Beyond Breakthrough: Key Challenges Between FDA and Sponsors

Grace Collins and Eric Hua | September 14, 2021

This is the second of two blog posts highlighting Friends’ upcoming September 20th event discussing the Breakthrough Therapy designation (BTD). This post will focus on the key challenges between the FDA and drug sponsors that we have identified in our work. Read the first here.

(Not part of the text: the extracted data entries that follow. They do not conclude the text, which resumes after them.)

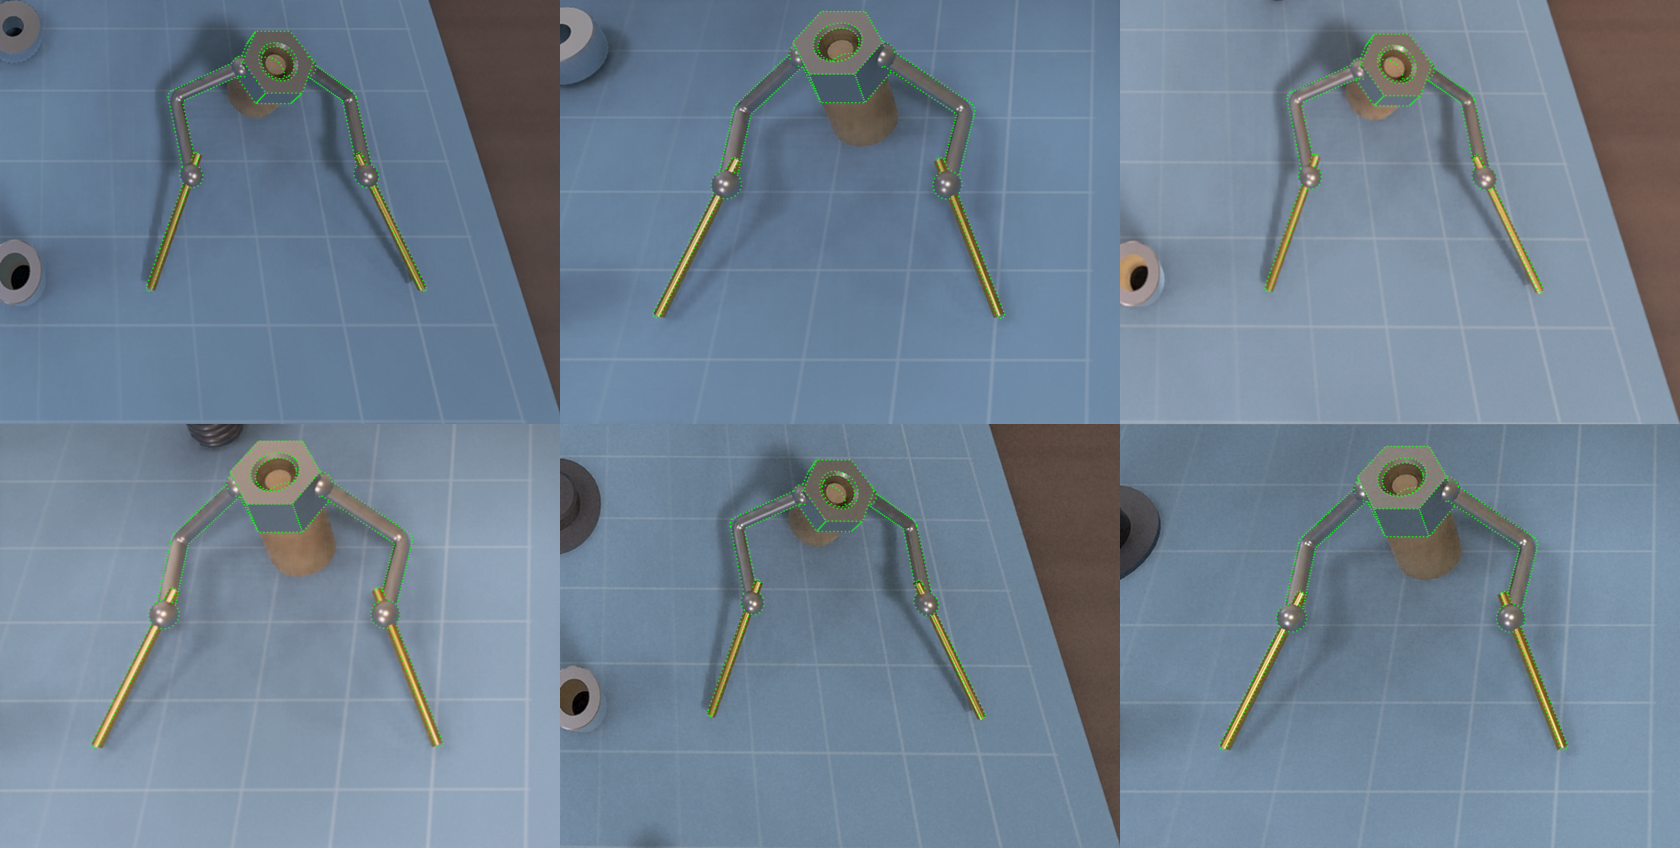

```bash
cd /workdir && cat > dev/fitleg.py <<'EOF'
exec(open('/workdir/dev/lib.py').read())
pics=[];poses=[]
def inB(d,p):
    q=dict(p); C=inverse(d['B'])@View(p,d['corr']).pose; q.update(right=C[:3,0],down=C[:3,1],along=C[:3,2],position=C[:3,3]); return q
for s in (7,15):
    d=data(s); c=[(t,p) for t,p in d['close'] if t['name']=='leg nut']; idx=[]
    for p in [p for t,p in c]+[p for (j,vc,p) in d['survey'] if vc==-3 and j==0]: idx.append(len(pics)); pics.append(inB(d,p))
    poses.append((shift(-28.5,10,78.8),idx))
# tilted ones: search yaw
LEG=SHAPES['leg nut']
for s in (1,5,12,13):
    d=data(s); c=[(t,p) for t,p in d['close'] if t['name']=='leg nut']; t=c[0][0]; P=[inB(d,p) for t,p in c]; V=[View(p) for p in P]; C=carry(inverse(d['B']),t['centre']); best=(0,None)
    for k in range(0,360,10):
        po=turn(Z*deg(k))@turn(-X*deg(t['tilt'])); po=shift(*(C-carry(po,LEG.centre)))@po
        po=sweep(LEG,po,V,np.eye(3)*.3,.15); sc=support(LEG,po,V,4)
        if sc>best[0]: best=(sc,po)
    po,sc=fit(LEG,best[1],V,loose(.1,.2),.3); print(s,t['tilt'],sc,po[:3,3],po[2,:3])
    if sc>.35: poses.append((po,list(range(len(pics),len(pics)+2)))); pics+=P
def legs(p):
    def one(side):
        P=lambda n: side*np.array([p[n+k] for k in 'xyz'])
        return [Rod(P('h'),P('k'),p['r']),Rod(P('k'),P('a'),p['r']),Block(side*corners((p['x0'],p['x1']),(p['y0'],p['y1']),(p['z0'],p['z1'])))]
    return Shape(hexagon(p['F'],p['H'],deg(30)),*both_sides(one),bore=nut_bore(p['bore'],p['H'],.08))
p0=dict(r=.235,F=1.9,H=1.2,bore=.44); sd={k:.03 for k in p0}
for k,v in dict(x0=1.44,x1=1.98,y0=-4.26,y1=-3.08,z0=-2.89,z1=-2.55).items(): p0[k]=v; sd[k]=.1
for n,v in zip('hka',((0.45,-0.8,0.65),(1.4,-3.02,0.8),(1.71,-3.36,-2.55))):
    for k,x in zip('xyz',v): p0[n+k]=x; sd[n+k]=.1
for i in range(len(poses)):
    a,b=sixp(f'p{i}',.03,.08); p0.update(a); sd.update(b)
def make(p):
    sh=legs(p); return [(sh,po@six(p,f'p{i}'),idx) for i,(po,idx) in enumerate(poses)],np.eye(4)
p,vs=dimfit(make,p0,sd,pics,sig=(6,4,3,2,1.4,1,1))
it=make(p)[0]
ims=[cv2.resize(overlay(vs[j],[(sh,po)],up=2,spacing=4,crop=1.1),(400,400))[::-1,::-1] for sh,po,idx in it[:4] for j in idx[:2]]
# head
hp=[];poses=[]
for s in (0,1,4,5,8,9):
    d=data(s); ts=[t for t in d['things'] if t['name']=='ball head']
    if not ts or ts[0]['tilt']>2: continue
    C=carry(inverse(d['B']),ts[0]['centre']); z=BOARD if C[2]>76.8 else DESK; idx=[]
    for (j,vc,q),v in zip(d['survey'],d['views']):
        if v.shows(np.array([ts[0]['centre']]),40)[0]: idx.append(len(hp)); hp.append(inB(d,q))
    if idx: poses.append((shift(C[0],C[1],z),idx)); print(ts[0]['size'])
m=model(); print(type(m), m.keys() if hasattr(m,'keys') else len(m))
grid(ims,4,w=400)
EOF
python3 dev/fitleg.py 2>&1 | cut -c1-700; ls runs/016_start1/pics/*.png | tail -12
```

The regulatory review process for drugs is a resource intensive undertaking for both the drug sponsor and the U.S. Food and Drug Administration (FDA). The FDA has multiple expedited programs available to facilitate regulatory review for promising therapeutics with the potential to improve patient outcomes. One such program, Breakthrough Therapy Designation (BTD), has been particularly beneficial for oncology drug development and regulatory review, resulting in a quicker median time to approval for 61 novel oncology drugs compared to drugs without the designation. Considering the successes of BTD, it is also essential to consider the coordination, time, and effort necessary to develop, review, and commercialize BTD drugs within compressed timelines, and to re-evaluate how the program may be further optimized based on the lessons learned over the past eight years. To this end, Friends conducted a survey of 19 sponsors with BTD experience to identify key pressure points and challenges within the BTD drug development process and regulatory review. These identified challenges informed subsequent focused discussions on potential future optimization efforts. Several of the key challenges identified through the survey and focused discussions are described here.

Timing and Criteria for Requesting BTD
BTD offers opportunities for enhanced interactions with FDA to help collaboratively plan development and resolve issues. However, the minimum clinical requirements for requesting BTD lack clarity. As a result, some applications with promising, but limited, available clinical data may not initiate discussions about the potential for BTD early enough and ultimately receive BTD too late to maximize the benefit of enhanced interactions with FDA. Friends conducted a landscape analysis of meeting utilization for products approved between 2018 and 2021 and found NDAs received BTD closer to submission of the marketing application compared to BLAs (292 median days before submission vs. 734 median days before submission). Thus, it is important to clarify the requirements and timing of requesting BTD and incorporate consideration of the unique development paradigms for drugs and biologics. 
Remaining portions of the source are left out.